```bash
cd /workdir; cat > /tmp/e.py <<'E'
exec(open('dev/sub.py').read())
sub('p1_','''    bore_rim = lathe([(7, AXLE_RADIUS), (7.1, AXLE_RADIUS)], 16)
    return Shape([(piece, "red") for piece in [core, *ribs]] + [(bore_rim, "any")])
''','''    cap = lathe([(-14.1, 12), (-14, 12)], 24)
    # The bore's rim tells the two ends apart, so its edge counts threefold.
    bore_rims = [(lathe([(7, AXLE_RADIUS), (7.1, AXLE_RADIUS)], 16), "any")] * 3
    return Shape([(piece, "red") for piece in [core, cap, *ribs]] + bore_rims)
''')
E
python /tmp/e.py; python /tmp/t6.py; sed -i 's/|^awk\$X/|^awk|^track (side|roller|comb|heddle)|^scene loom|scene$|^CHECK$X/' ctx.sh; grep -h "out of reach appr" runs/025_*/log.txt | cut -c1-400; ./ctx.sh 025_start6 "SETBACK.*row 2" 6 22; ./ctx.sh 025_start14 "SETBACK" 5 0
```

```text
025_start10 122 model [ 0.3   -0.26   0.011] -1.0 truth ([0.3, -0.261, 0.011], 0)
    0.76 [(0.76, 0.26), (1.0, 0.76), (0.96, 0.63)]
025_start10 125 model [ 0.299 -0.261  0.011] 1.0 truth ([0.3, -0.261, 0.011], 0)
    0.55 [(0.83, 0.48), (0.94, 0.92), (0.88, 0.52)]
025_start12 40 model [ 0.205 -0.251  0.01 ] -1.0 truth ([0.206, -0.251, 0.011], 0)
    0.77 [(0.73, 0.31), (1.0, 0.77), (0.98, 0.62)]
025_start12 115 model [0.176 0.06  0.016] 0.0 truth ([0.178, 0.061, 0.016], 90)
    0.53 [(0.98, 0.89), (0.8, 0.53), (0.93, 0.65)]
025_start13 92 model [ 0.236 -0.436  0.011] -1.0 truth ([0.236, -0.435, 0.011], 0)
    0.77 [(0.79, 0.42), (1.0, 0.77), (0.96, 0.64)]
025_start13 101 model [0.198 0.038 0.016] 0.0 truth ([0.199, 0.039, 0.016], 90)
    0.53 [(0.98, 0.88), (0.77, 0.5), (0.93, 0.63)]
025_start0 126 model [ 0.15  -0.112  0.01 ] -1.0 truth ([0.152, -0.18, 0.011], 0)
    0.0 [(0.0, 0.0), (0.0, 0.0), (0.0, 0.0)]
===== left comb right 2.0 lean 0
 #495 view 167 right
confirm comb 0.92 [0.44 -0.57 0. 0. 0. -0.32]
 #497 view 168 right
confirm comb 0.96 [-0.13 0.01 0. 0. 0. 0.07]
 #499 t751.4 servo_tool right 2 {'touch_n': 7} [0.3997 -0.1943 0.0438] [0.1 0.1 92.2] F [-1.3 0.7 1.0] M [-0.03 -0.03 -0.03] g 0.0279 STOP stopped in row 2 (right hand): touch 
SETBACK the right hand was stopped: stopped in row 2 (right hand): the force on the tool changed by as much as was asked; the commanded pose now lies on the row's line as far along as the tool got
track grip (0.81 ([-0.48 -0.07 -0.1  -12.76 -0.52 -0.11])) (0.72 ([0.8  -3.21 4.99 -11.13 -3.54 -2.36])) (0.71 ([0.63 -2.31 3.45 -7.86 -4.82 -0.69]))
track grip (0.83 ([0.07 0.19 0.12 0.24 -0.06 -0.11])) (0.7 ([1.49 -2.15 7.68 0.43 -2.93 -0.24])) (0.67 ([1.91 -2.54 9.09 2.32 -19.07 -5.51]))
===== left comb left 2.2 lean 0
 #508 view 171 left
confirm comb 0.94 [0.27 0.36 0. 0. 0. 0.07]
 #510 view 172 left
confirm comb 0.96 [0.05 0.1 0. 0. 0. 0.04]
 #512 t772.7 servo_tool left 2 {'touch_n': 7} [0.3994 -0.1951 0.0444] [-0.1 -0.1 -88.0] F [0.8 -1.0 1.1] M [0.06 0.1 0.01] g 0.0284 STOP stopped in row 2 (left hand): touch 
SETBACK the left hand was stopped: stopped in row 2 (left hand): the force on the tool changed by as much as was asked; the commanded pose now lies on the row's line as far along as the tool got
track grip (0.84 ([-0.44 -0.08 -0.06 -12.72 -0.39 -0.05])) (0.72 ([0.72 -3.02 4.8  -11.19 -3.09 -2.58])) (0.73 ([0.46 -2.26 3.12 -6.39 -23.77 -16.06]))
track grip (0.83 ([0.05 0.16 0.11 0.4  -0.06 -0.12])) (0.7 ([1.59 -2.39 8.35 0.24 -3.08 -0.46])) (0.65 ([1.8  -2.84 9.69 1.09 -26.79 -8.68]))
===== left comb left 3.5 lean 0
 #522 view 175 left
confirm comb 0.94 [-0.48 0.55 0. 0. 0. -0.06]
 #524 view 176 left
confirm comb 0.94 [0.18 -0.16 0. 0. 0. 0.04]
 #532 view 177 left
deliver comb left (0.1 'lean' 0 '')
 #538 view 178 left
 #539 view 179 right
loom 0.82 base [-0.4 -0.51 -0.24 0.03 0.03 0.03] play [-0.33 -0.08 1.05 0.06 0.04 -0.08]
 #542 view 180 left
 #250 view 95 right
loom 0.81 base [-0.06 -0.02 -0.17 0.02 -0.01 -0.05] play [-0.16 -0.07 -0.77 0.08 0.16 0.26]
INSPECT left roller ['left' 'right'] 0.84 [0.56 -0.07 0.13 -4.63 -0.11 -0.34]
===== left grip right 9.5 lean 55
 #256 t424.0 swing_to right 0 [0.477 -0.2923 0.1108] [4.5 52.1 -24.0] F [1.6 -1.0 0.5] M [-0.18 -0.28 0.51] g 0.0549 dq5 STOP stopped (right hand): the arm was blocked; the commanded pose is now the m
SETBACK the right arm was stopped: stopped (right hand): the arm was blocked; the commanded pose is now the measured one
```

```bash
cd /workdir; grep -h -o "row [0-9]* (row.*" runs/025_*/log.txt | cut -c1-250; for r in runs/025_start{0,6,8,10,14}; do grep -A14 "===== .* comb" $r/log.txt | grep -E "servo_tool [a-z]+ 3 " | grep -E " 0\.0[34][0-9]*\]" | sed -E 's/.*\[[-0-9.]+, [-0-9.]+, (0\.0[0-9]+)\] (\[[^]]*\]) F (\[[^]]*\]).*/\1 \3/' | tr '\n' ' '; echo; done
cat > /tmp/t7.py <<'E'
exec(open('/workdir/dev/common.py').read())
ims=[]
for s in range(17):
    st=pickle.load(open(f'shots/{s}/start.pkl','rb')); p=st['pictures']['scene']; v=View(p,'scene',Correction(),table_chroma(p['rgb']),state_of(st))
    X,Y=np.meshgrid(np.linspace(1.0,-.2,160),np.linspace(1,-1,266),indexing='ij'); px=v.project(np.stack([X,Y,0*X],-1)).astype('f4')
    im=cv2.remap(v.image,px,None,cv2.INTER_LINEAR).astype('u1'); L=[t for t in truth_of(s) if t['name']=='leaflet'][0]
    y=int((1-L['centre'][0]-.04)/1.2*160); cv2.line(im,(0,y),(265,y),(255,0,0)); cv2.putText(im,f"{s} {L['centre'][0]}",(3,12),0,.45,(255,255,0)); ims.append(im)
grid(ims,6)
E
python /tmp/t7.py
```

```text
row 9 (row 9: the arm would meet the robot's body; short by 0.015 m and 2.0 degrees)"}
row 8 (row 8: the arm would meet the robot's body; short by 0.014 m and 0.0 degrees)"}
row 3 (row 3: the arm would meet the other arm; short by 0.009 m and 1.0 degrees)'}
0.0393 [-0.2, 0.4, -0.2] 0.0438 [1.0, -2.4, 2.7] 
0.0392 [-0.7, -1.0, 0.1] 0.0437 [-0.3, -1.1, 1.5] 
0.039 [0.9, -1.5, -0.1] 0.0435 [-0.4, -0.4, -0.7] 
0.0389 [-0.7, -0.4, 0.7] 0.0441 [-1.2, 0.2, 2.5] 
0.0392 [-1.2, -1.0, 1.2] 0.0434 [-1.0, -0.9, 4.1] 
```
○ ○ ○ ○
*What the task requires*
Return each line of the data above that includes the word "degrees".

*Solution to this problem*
row 9 (row 9: the arm would meet the robot's body; short by 0.015 m and 2.0 degrees)"}
row 8 (row 8: the arm would meet the robot's body; short by 0.014 m and 0.0 degrees)"}
row 3 (row 3: the arm would meet the other arm; short by 0.009 m and 1.0 degrees)'}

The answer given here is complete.